Chief Economist’s Weekly Briefing – Steady the ship

Ahead of the Bank of England’s crucial interest rate decision this week, several surveys point to sustained inflationary pressures. Not surprisingly many believe the BoE will be hot on the heels of the Federal Reserve and ECB, raising Bank Rate again, but perhaps for the last time. 

Worries and Withdrawals. The rundown on pandemic-era savings continues, but now it’s no longer just about the cost of living crisis and its squeeze on real incomes. UK households withdrew a record £4.8bn from banks in March, with most of the money flowing into fully insured National Savings and Investment accounts. But they are not alone in the search for safety. Businesses too appear to have been seeking out higher yielding alternatives elsewhere. March saw the most acute phase of recent global banking turmoil. So perhaps that particular element has already subsided. But with inflation still high, and rates remaining elevated, the other drivers putting downward pressure on depostis remain in place for now.  

Out, damned spot, out! Will these inflationary pressures never be gone? Like Lady Macbeth’s difficulties expunging blood from her conscience, business intelligence suggests the return to price stability could be a drawn-out affair. UK firms hiked prices by an average of 7.5% in the year to April, down a meagre0.3ppts on last month.

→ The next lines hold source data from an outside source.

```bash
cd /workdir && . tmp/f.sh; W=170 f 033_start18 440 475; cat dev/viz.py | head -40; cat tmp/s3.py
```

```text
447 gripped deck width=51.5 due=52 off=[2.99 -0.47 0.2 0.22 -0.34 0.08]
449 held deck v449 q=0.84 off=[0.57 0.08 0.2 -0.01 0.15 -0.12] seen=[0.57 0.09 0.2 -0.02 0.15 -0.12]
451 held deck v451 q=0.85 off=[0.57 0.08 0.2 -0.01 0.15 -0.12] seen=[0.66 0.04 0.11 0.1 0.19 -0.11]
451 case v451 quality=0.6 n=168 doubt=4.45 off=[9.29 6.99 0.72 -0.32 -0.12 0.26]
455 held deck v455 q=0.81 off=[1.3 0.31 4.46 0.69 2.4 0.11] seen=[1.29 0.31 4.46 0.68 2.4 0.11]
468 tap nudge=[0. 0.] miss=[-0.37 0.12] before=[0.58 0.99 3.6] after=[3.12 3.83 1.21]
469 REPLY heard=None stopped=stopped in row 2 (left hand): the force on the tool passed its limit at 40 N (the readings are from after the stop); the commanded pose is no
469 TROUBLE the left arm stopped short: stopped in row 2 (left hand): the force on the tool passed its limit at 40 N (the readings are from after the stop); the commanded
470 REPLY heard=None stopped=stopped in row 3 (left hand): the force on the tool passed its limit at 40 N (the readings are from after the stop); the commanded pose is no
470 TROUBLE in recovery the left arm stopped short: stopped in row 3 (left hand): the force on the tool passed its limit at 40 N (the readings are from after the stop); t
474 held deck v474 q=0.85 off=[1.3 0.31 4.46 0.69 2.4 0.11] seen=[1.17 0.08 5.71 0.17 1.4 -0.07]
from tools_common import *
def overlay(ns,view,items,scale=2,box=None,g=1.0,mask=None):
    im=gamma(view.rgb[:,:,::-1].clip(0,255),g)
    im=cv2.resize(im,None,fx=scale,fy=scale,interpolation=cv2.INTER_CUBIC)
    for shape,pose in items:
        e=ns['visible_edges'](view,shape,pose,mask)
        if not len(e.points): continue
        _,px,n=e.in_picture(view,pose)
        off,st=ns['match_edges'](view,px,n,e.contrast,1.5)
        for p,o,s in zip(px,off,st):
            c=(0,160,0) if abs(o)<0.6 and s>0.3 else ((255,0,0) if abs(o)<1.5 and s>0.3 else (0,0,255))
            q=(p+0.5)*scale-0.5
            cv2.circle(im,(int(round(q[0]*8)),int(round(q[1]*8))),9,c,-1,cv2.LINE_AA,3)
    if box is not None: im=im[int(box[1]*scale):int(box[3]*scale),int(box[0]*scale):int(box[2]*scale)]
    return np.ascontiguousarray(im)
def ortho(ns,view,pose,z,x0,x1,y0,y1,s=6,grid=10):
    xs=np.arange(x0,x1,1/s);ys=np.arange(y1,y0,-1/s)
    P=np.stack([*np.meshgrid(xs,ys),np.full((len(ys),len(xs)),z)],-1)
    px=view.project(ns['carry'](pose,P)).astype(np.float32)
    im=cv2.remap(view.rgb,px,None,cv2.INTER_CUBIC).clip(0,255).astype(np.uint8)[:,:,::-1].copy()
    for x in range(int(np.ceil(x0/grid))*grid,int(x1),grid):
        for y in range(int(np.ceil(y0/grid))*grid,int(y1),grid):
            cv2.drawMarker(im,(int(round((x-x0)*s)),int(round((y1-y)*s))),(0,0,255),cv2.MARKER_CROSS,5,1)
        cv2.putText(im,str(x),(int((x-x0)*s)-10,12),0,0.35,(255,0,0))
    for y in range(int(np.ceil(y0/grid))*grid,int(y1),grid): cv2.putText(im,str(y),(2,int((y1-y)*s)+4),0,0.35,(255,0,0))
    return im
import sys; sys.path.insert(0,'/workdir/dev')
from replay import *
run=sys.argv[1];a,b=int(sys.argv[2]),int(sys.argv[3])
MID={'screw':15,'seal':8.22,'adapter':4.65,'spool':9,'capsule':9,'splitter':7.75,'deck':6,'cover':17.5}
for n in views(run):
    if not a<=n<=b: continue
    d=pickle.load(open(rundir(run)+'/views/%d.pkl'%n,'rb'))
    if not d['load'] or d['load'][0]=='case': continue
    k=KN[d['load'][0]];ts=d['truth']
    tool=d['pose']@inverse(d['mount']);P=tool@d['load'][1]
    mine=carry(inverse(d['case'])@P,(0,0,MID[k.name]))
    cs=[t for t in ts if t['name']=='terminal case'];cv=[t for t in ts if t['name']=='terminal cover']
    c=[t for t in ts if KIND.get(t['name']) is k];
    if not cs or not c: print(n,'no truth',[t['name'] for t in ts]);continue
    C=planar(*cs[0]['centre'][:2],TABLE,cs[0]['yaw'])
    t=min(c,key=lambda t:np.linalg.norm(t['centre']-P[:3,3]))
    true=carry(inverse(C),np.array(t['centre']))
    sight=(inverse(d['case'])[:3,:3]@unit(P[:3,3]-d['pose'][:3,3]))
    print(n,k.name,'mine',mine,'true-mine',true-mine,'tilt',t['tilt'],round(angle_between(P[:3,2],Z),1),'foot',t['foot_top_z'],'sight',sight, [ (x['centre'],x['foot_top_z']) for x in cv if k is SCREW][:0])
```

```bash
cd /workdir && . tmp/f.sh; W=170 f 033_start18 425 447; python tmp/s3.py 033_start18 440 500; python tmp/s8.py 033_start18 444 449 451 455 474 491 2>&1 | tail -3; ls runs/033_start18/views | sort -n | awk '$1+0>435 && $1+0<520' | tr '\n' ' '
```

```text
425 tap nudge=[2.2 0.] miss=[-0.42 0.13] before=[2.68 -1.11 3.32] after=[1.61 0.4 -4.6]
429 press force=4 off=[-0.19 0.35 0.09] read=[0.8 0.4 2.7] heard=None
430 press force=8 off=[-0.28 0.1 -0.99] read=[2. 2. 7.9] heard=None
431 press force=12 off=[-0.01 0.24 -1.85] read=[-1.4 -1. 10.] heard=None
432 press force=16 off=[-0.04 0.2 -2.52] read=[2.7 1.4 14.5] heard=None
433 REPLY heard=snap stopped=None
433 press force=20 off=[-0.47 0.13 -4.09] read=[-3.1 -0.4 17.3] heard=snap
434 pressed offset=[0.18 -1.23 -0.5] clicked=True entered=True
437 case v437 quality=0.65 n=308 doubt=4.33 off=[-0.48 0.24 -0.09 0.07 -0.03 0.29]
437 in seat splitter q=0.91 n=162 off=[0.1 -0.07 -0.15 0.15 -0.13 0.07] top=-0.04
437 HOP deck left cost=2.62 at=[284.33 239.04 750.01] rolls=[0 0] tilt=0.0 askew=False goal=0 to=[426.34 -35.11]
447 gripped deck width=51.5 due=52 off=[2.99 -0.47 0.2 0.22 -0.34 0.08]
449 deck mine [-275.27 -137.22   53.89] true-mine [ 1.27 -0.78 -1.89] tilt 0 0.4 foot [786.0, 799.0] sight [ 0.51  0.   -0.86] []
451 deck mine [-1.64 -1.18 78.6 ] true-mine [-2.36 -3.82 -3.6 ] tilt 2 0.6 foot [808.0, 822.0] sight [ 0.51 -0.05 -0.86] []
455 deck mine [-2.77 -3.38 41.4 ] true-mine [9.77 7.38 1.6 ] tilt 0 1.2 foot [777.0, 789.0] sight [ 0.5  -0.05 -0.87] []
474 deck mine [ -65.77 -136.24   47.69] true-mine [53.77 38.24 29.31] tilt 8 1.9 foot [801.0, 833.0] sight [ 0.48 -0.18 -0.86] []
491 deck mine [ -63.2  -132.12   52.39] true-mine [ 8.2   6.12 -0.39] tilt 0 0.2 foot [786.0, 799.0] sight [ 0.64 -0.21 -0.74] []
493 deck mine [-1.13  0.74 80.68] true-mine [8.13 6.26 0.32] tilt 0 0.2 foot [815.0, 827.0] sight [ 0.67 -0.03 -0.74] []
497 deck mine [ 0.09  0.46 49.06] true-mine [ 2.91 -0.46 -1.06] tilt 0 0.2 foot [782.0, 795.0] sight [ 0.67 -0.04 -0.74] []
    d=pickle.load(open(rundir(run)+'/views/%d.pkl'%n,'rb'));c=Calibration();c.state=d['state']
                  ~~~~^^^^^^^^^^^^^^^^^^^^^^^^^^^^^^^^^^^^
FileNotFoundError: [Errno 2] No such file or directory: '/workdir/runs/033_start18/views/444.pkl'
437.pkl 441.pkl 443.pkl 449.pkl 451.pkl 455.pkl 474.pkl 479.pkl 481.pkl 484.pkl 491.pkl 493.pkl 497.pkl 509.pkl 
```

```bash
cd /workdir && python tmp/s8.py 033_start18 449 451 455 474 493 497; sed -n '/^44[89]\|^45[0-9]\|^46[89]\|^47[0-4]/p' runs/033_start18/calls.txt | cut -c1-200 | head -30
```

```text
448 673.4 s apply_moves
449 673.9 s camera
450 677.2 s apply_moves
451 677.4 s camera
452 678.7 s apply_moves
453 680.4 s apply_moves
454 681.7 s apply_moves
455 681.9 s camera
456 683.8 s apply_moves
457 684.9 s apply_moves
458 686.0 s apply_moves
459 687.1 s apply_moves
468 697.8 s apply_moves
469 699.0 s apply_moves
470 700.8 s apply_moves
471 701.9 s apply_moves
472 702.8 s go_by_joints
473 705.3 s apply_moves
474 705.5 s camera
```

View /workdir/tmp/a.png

In the year ahead, companies foresee their prices climbing another 5.9% (slightly faster than previously anticipated) and CPI increasing by 5.6%. Perhaps unsurprising given that cost pressures remain acute: wages are expected to rise another 5.4% next year. Was Lady M right that “what’s done cannot be undone”?

Modesty rules. Summer may be delayed but further signs of a modest warming for UK’s businesses should cheer us up. Their ability to source materials is stable, with two-thirds reporting no difficulties. Firms are also a little less concerned than they were a few weeks ago (7 in 10 vs. 72% in April). True, that’s a low bar and worries continue to centre on energy prices and inflation. Yet the share of firms experiencing labour shortages rose a little to almost a third (31%, up 2ppts from March). With inflation too sticky for comfort, a modest recovery is probably the sweet spot.

Go vegan? Ever wondered what items are experiencing the fastest rate of inflation? Well, if you are a dairy lover, like Caesar salad or are a parent of a young child, last year would have been hard for you. Prices for most categories of cheese and milk (30%+), olive oil (49%), and some of the infant and children clothing (20%+) topped their respective categories for annual inflation in March. Given that, it isn’t surprising to see that 93% of UK citizens worry about the cost of living, followed by NHS (87%) and the economy (73%). Interestingly, the most deprived are not the most worried about the cost of living. But with tapering government support, things may change soon.

Improving. The sharp increase in household energy costs has focused attention on energy (in)efficiency of the UK housing stock. Energy performance is summarised in Energy Efficiency Certificate (EPC) score. Since 2012 the percentage of existing dwellings with walls rated “average” or above has increased in all English regions and Wales, while the percentage of existing houses with a roof rating of “good” or “very good” has increased in all regions except London. And age matters. Dwellings built since 2012 have the highest rating of wall and roof insulation, while those built before 1930 have the lowest. Energy efficiency remains better in social-rented dwellings than in owner-occupied or private-rented dwellings.

Carrying on regardless. The US Federal Reserve put rates up to 5.25% last week, extending its run of tightening monetary policy. Solid economic growth and generally positive labour market data convinced the committee that another hike was needed to cool demand, but removed its previous stance of expecting further rate rises. So far so uncontroversial. More unusual, however, was the need for the central bank to reassure people that the US banking system was safe after another tumultuous week for regional banks. The dampening effects of that backdrop could prove to be more impactful than a tweak to the policy rate. And markets are fairly convinced the next move from the Fed will be down, and before the year is out.

Breaking fever. Inflation in the Eurozone nudged up 7%y/y in Apr, from 6.9% in Mar, as energy inflation rebounded to 2.5%, from -0.7%. But this was due to shift in base effects from last year’s wild moves following Russia’s invasion of Ukraine. The underlying trend is down, with signs of disinflation emerging in 3/4 major components – energy, food and core goods. Services aren’t budging, yet. Core inflation should ease further this month, before ticking up in June as base effects from last year’s temporarily reduced rail fares in Germany kick in.

Downshift. Still, the inflation data sealed the deal for the ECB to deliver a quarter-point rate increase last week, the smallest since it began its hiking cycle in July last year. The deposit rate now stands at 3.25% while the refinancing rate is at 3.75%, both matching the consensus. Monetary policy is still being tightened in the Eurozone to rein in inflation, which in the ECB’s view is still on track “to be too high for too long”. But is the end of tightening in sight? Well, the ECB stated that it will stick to its guns and take the data-dependent approach for its future rate decisions. Markets are pricing in one further hike, at least.